Abortion is, as ever, a hot political topic. Never moreso than right now, when the state of Alabama has outlawed ALL abortion for ANY reason. No exceptions in the case of rape or incest. It's disgusting.
So there is a lot of talk right now about abortions, and who has had them and what that all MEANS.
Here's what it means: it means that a woman found herself in a position where she was pregnant and didn't want to be. Maybe it wasn't the right time for her. Maybe she had other medical issues that made pregnancy a bad idea. Maybe it was rape. Maybe it was incest. Maybe it was an ectopic pregnancy or other medical issue that meant not getting an abortion would result in the woman's death.

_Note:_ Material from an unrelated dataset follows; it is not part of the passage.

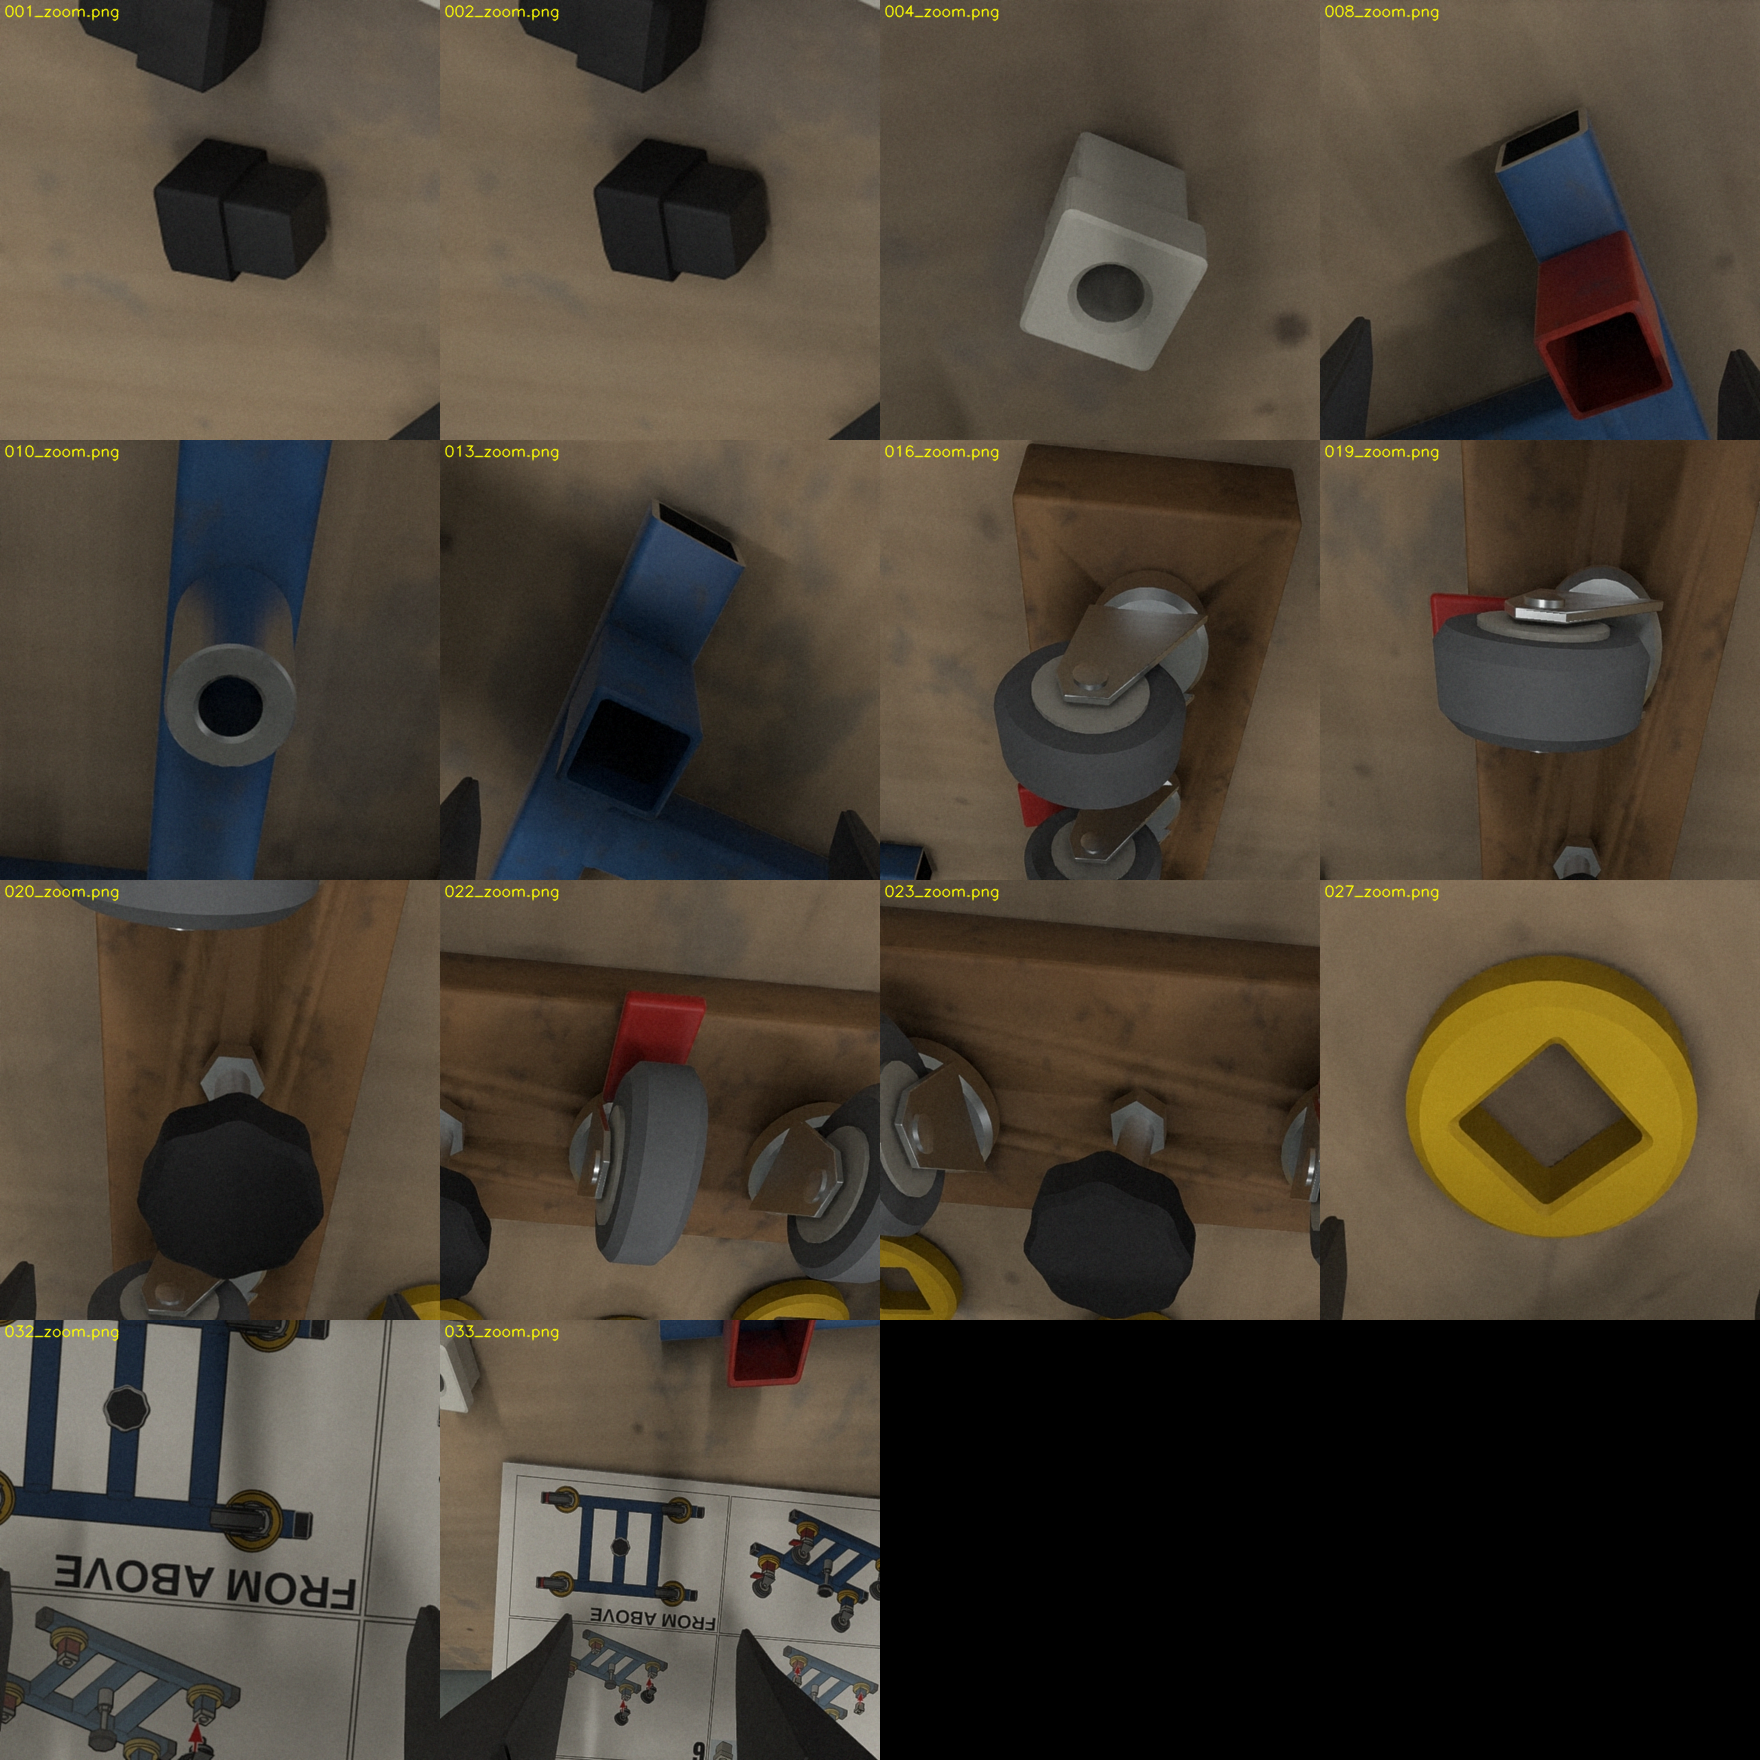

The WHY is not important. Women should be able to access medical services for ANY reason whatsoever.
So here's my story. 1994. It was not a good time in my life – I was battling an undiagnosed mental illness (at least one, likely three), exacerbated by the stress of trying to go to college with no money and no family support and no idea what it was that I was doing. It was what I like to call the first of the Bad Decision Years.
Trying to continue in college like a normal person was a Bad Decision. The boyfriend I was with was a Bad Decision. I'm pretty sure my hair was the result of a Bad Decision. Lots and lots of Bad Decisions happening.
But, because I'm not a stupid person, I was, and remain, a huge fan of birth control. AIDS was still very much in the collective consciousness so you could get free condoms pretty much everywhere. I was on the pill.
AND I ENDED UP PREGNANT. It was the worst day of my life, actually. I thought there was no way I could be, because we put up SO many barriers to it. But I was at dinner at my boyfriend's house and had to excuse myself to go throw up because I hadn't been feeling that great for the past couple of days.
His dad asked him "is she pregnant?" Us: "nooooooooooo not possible!"
I mean, I couldn't be! I was doing all the right things!
But the nausea wouldn't go away, so a few days later, I bought a test and peed on it.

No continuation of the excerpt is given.